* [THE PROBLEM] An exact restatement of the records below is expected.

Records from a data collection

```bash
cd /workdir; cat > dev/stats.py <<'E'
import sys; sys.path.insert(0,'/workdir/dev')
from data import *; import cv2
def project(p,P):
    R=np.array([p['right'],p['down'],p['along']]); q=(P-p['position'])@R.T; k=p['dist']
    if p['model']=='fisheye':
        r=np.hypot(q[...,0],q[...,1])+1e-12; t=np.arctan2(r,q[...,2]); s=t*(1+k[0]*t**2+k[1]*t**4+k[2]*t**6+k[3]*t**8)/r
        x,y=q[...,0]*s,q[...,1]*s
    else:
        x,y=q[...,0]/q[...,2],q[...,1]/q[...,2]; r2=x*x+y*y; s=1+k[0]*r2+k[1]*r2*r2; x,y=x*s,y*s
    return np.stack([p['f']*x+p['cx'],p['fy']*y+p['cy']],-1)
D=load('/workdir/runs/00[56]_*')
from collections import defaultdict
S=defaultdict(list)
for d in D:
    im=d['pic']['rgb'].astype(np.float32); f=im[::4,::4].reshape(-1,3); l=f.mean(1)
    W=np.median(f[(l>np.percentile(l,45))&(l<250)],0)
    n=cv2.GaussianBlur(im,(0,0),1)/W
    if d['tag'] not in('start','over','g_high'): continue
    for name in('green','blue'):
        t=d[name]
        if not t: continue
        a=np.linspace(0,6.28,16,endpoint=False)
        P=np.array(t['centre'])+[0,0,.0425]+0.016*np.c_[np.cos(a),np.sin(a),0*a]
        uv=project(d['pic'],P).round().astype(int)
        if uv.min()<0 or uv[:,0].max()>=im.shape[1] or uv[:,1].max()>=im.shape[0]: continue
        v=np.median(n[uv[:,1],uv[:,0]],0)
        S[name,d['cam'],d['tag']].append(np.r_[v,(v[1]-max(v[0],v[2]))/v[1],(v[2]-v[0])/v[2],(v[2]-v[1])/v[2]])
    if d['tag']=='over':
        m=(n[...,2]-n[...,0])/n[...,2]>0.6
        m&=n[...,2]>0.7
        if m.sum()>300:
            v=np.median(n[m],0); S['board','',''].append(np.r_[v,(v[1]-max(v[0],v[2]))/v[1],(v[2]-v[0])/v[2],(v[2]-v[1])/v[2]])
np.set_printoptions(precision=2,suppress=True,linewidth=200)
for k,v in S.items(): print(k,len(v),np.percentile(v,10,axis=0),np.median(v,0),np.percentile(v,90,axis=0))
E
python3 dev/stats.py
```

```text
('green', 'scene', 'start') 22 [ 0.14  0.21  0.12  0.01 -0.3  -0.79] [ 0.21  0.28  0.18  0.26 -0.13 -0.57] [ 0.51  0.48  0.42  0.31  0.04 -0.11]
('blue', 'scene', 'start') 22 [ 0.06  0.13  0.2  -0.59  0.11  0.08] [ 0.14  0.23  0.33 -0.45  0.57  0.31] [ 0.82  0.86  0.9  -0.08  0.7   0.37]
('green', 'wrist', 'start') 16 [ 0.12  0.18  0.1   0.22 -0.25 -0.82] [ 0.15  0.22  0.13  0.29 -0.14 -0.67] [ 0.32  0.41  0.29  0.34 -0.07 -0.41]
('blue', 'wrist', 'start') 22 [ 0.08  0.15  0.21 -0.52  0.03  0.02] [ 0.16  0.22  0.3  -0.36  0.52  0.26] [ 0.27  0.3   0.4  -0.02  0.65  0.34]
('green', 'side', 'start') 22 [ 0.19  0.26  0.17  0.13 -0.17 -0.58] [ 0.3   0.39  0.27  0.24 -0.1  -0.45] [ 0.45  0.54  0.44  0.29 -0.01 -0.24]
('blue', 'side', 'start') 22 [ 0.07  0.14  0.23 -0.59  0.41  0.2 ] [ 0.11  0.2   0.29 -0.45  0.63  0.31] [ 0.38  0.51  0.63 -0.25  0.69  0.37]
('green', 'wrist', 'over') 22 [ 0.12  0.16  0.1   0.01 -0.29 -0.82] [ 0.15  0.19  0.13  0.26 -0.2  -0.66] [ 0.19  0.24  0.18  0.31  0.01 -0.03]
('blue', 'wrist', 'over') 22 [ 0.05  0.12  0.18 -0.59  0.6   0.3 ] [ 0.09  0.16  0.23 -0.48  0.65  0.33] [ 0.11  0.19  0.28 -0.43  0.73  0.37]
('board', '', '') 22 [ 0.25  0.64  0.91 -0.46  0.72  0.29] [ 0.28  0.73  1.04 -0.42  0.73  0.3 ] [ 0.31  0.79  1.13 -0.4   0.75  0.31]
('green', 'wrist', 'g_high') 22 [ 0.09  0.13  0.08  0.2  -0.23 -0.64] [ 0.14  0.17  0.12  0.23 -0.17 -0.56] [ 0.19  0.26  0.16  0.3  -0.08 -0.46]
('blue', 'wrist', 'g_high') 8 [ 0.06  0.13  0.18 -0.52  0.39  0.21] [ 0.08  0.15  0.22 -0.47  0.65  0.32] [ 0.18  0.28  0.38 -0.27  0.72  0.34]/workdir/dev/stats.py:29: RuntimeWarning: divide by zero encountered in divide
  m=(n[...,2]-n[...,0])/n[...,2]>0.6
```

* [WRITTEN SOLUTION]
```bash
cd /workdir; cat > dev/stats.py <<'E'
import sys; sys.path.insert(0,'/workdir/dev')
from data import *; import cv2
def project(p,P):
    R=np.array([p['right'],p['down'],p['along']]); q=(P-p['position'])@R.T; k=p['dist']
    if p['model']=='fisheye':
        r=np.hypot(q[...,0],q[...,1])+1e-12; t=np.arctan2(r,q[...,2]); s=t*(1+k[0]*t**2+k[1]*t**4+k[2]*t**6+k[3]*t**8)/r
        x,y=q[...,0]*s,q[...,1]*s
    else:
        x,y=q[...,0]/q[...,2],q[...,1]/q[...,2]; r2=x*x+y*y; s=1+k[0]*r2+k[1]*r2*r2; x,y=x*s,y*s
    return np.stack([p['f']*x+p['cx'],p['fy']*y+p['cy']],-1)
D=load('/workdir/runs/00[56]_*')
from collections import defaultdict
S=defaultdict(list)
for d in D:
    im=d['pic']['rgb'].astype(np.float32); f=im[::4,::4].reshape(-1,3); l=f.mean(1)
    W=np.median(f[(l>np.percentile(l,45))&(l<250)],0)
    n=cv2.GaussianBlur(im,(0,0),1)/W
    if d['tag'] not in('start','over','g_high'): continue
    for name in('green','blue'):
        t=d[name]
        if not t: continue
        a=np.linspace(0,6.28,16,endpoint=False)
        P=np.array(t['centre'])+[0,0,.0425]+0.016*np.c_[np.cos(a),np.sin(a),0*a]
        uv=project(d['pic'],P).round().astype(int)
        if uv.min()<0 or uv[:,0].max()>=im.shape[1] or uv[:,1].max()>=im.shape[0]: continue
        v=np.median(n[uv[:,1],uv[:,0]],0)
        S[name,d['cam'],d['tag']].append(np.r_[v,(v[1]-max(v[0],v[2]))/v[1],(v[2]-v[0])/v[2],(v[2]-v[1])/v[2]])
    if d['tag']=='over':
        m=(n[...,2]-n[...,0])/n[...,2]>0.6
        m&=n[...,2]>0.7
        if m.sum()>300:
            v=np.median(n[m],0); S['board','',''].append(np.r_[v,(v[1]-max(v[0],v[2]))/v[1],(v[2]-v[0])/v[2],(v[2]-v[1])/v[2]])
np.set_printoptions(precision=2,suppress=True,linewidth=200)
for k,v in S.items(): print(k,len(v),np.percentile(v,10,axis=0),np.median(v,0),np.percentile(v,90,axis=0))
E
python3 dev/stats.py
```

```text
('green', 'scene', 'start') 22 [ 0.14  0.21  0.12  0.01 -0.3  -0.79] [ 0.21  0.28  0.18  0.26 -0.13 -0.57] [ 0.51  0.48  0.42  0.31  0.04 -0.11]
('blue', 'scene', 'start') 22 [ 0.06  0.13  0.2  -0.59  0.11  0.08] [ 0.14  0.23  0.33 -0.45  0.57  0.31] [ 0.82  0.86  0.9  -0.08  0.7   0.37]
('green', 'wrist', 'start') 16 [ 0.12  0.18  0.1   0.22 -0.25 -0.82] [ 0.15  0.22  0.13  0.29 -0.14 -0.67] [ 0.32  0.41  0.29  0.34 -0.07 -0.41]
('blue', 'wrist', 'start') 22 [ 0.08  0.15  0.21 -0.52  0.03  0.02] [ 0.16  0.22  0.3  -0.36  0.52  0.26] [ 0.27  0.3   0.4  -0.02  0.65  0.34]
('green', 'side', 'start') 22 [ 0.19  0.26  0.17  0.13 -0.17 -0.58] [ 0.3   0.39  0.27  0.24 -0.1  -0.45] [ 0.45  0.54  0.44  0.29 -0.01 -0.24]
('blue', 'side', 'start') 22 [ 0.07  0.14  0.23 -0.59  0.41  0.2 ] [ 0.11  0.2   0.29 -0.45  0.63  0.31] [ 0.38  0.51  0.63 -0.25  0.69  0.37]
('green', 'wrist', 'over') 22 [ 0.12  0.16  0.1   0.01 -0.29 -0.82] [ 0.15  0.19  0.13  0.26 -0.2  -0.66] [ 0.19  0.24  0.18  0.31  0.01 -0.03]
('blue', 'wrist', 'over') 22 [ 0.05  0.12  0.18 -0.59  0.6   0.3 ] [ 0.09  0.16  0.23 -0.48  0.65  0.33] [ 0.11  0.19  0.28 -0.43  0.73  0.37]
('board', '', '') 22 [ 0.25  0.64  0.91 -0.46  0.72  0.29] [ 0.28  0.73  1.04 -0.42  0.73  0.3 ] [ 0.31  0.79  1.13 -0.4   0.75  0.31]
('green', 'wrist', 'g_high') 22 [ 0.09  0.13  0.08  0.2  -0.23 -0.64] [ 0.14  0.17  0.12  0.23 -0.17 -0.56] [ 0.19  0.26  0.16  0.3  -0.08 -0.46]
('blue', 'wrist', 'g_high') 8 [ 0.06  0.13  0.18 -0.52  0.39  0.21] [ 0.08  0.15  0.22 -0.47  0.65  0.32] [ 0.18  0.28  0.38 -0.27  0.72  0.34]/workdir/dev/stats.py:29: RuntimeWarning: divide by zero encountered in divide
  m=(n[...,2]-n[...,0])/n[...,2]>0.6
```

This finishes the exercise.